How Did Kabul Become Our Dunkirk?

Mike Weisser
3 min readAug 24, 2021
Tony Grist — Photographer’s own files

Is it just coincidence that the same week we are bringing thousands of our Afghan ‘allies’ out of Kabul, that a full-length movie, Dunkirk, is playing on Showtime? And to make the coincidence even more complete, yesterday CNN had a story about how airplanes owned by American Airlines and Delta were seen landing at our Ramstein airbase in Germany disgorging more Afghan ‘allies’ who are already being transported to the United States.

The Battle of Dunkirk may have been the greatest military defeat for the British in any war they ever fought which turned out to be a victory. At least that’s the way it’s being portrayed in the new movie and that’s the way it’s always been described. Now how the complete rout of the entire British Army, which left more than 800 field guns, 700 tanks, 20,000 armored vehicles and 11,000 machine guns on the battlefield, can be considered anything other than a complete and total military collapse, is beyond me.

In fact, there wouldn’t have been any British troops to bring back home in their little fishing boats if the German Army had not decided to change course after their unanticipated attack through the Ardennes and shift some of their armored columns back towards Paris rather than continuing down the coast to bottle up the entire Allied force.

And by the way, the Brits and the French had been fighting the German Army since the beginning of May 1940, and the Battle of Dunkirk began at the end of the month. Know how much they knew about where and when the Wehrmacht was going to attack their front lines? About as much as we knew about where and when the Taliban were going to attack Kabul.

But now it’s not just the Taliban. The latest reports are that ‘elements’ of both ISIS and Al Qaeda are also getting involved in military actions against our ‘ally’ and our troops.

I love how the Pentagon uses the word ‘element’ and how the media repeats it without question, as if the word has any real strategic or tactical meaning at all. When I was a kid, the word ‘element’ meant that some good-for-nothings (read: Blacks) were moving into ‘our’ neighborhood. At least back then we all knew how the word ‘element’ was supposed to be used.

And let’s not overlook the fact that in our attempt to take a complete mess and turn it into some kind of heroic event, we have also completely obliterated the way that the word ‘ally’ has always been used.

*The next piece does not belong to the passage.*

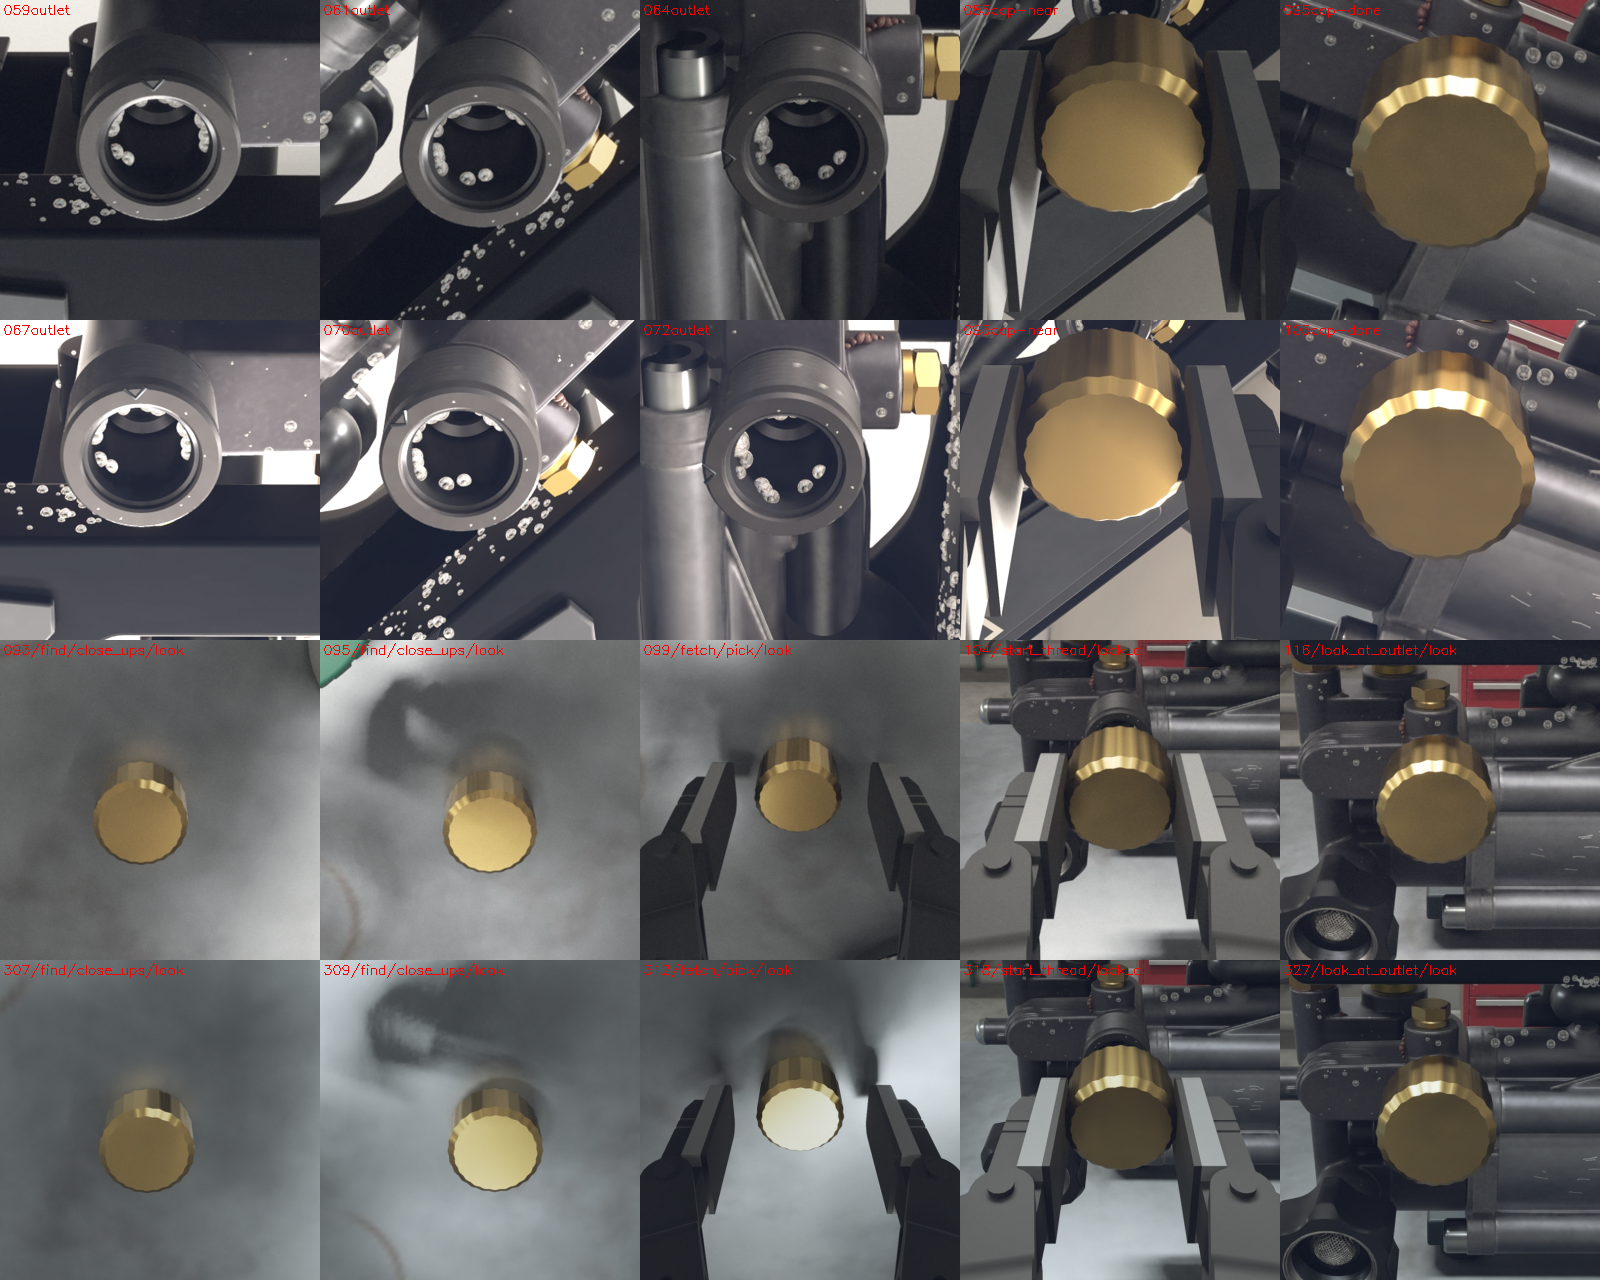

Yesterday there was an interview on the NBC Nightly News with some poor, beleaguered Afghan guy standing in the airport surrounded by his four kids and his wife who was, of course, wrapping her arms around Kid Number 5. And the man, who was described as an ‘ally,’ was complaining about how it took him four years to get the documentation he needed in order to leave Kabul and go to God knows where.

That’s an ‘ally?’ I always thought an ‘ally’ was someone who picked up a gun and fought alongside your troops in some kind of joint military exercise. Now the term appears to be used for some guy who maybe had a shop selling high-heeled, women’s shoes which will no longer be allowed in a country that will operate under Sharia law.

You see, our legal system allows women to wear any kind of shoe style they want to wear. Which is why we have ‘freedom’ and the poor bastards who will remain in Afghanistan after we and our ‘allies’ pull out aren’t free. Get it? We’re good — they’re bad.

I have now watched the movie Dunkirk two times. And I am increasingly convinced that when the Pentagon planners sit down with the State Department planners and the National Intelligence Planners and all the other goddamn planners, they come up with a plan to turn our defeat in Afghanistan into a heroic military win by watching the same movie at least once that I watched twice.

So, will Kabul become another Dunkirk, or will it end the way things ended at the Little Big Horn?

If you stand in front of the monument that marks the spot where Custer and his troops were killed, you can see a bright, new casino right down the road.